オグリキャップとベルノライトを先に帰らしてから二人で近くの居酒屋に入る事に。
「って感じで中京杯はやめとけって叔父さんに言われたんです、なんでだかわかりますか先輩?」
「いやぁ自分は判らないな、中京杯は地方では珍しい芝で走れる数少ない場所だし今後の遠征に慣れる為には絶好のチャンスだからな」
「そうですよね先輩! いやぁ中央のトレーナーと言っても叔父さんだし色々考え過ぎなんですよ多分!」
そう言ってお酒をあおる北原、すまんな北原、これも自分が面白おかしく楽しむ為なんだ。にしても酔ってるとはいえ白々しくわからないって言ったのに気が付かないとは。
「それはそうとベルノの時もキャップの時も先輩はどこ行ってたんですか! 一生懸命頑張ってたのに居ないなんて」
「すまんすまん、ちょっと野暮用でな。 次の中京杯は必ずそばに居るから許してくれ」
そう言って酒を飲みかわす、北原はキャップやベルノがどれだけ良い娘なのかをぐでんぐでんに酔っぱらいながらはなし、最後は酔いつぶれて寝てしまう、仕方がないので負ぶって帰る事に。
帰る途中北原の家が何処かわからずどうしようか悩んだがめんどくさくなり自分の家に持って行く事にした。

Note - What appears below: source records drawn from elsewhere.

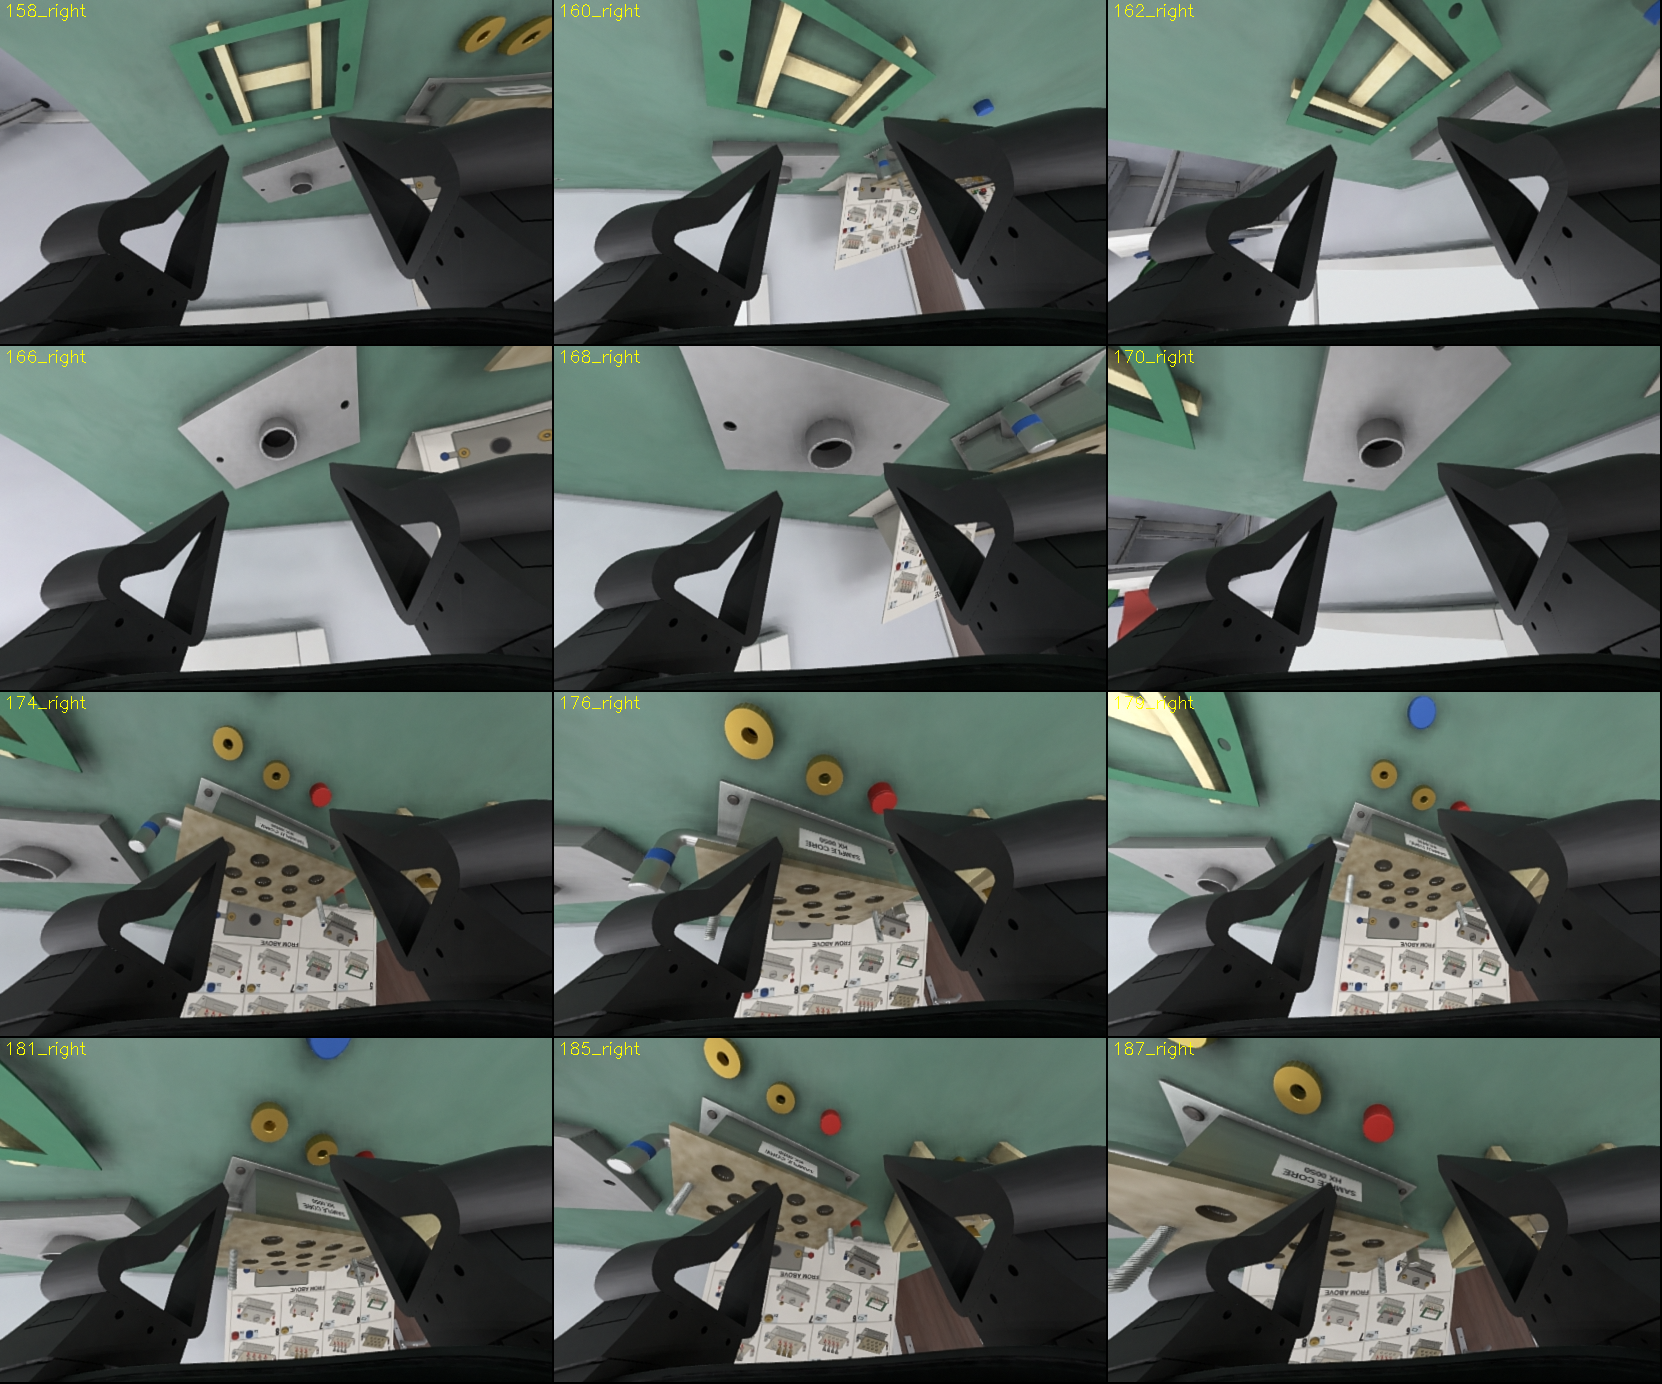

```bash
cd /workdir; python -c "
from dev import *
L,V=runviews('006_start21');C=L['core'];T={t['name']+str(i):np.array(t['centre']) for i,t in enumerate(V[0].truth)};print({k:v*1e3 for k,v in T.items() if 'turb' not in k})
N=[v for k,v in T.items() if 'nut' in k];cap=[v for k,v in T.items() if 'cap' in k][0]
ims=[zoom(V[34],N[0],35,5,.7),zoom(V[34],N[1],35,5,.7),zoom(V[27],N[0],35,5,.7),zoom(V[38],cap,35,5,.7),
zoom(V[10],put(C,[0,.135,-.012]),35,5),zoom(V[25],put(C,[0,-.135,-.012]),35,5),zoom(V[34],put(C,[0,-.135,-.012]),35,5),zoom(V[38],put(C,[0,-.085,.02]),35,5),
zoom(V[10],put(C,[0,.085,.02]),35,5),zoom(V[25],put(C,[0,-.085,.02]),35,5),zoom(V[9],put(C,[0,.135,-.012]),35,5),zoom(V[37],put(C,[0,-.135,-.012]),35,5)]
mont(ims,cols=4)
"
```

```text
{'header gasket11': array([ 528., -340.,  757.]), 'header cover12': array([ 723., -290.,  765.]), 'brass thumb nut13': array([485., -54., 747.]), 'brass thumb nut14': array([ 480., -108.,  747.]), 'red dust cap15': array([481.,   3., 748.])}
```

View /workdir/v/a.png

そして翌日目を覚ました北原は見知らぬ天井を見て焦る、ガバッと起き上がり周りを見ると見た事のない部屋でさらに焦る、ホテルなどではない生活感がある部屋なのだから。
「おう、起きたか北原君」
部屋から出て声がする方へ向かって歩きドアを開けるとそこには先輩とウマ娘が1人居たのだった。
「す! すみません先輩!」
「はははっ、昨日は飲みすぎだよ」
「ふふふっ、あまり良い物はありませんが朝食を召し上がっていってください」
そういうとウマ娘はキッチンへ向かった。
「ここ先輩の家なんですね」
「はぁ………、やっぱり記憶ないんだね。 あれだけべろんべろんになってたら仕方ないか」
初めて見る先輩の家、広くもなく狭くもない普通の一軒家程度の広さ、家具等も一般的な物でとてもオグリキャップ達の祝勝会で全額払う事が出来るような家では無いのは判る。
「先輩、昨日もキャップ達の祝勝会にお金出してくれてありがとうございます。 本当に大丈夫なんですか?」
「大丈夫大丈夫、こう見えて少しは余裕あるから」
そういう先輩は笑顔で答えてくれた。朝食はとても美味しかったと言っておく。
後で判った事だがあのウマ娘は先輩のお嫁さんらしい、初めて見た時娘さんかと思う程若々しくウマ娘の神秘を改めて実感した北原であった。
この時もっとじっくりと寝ていた部屋を見ていたら後に始まる先輩の計画に驚かなくて良かったのだがもう後の祭りである。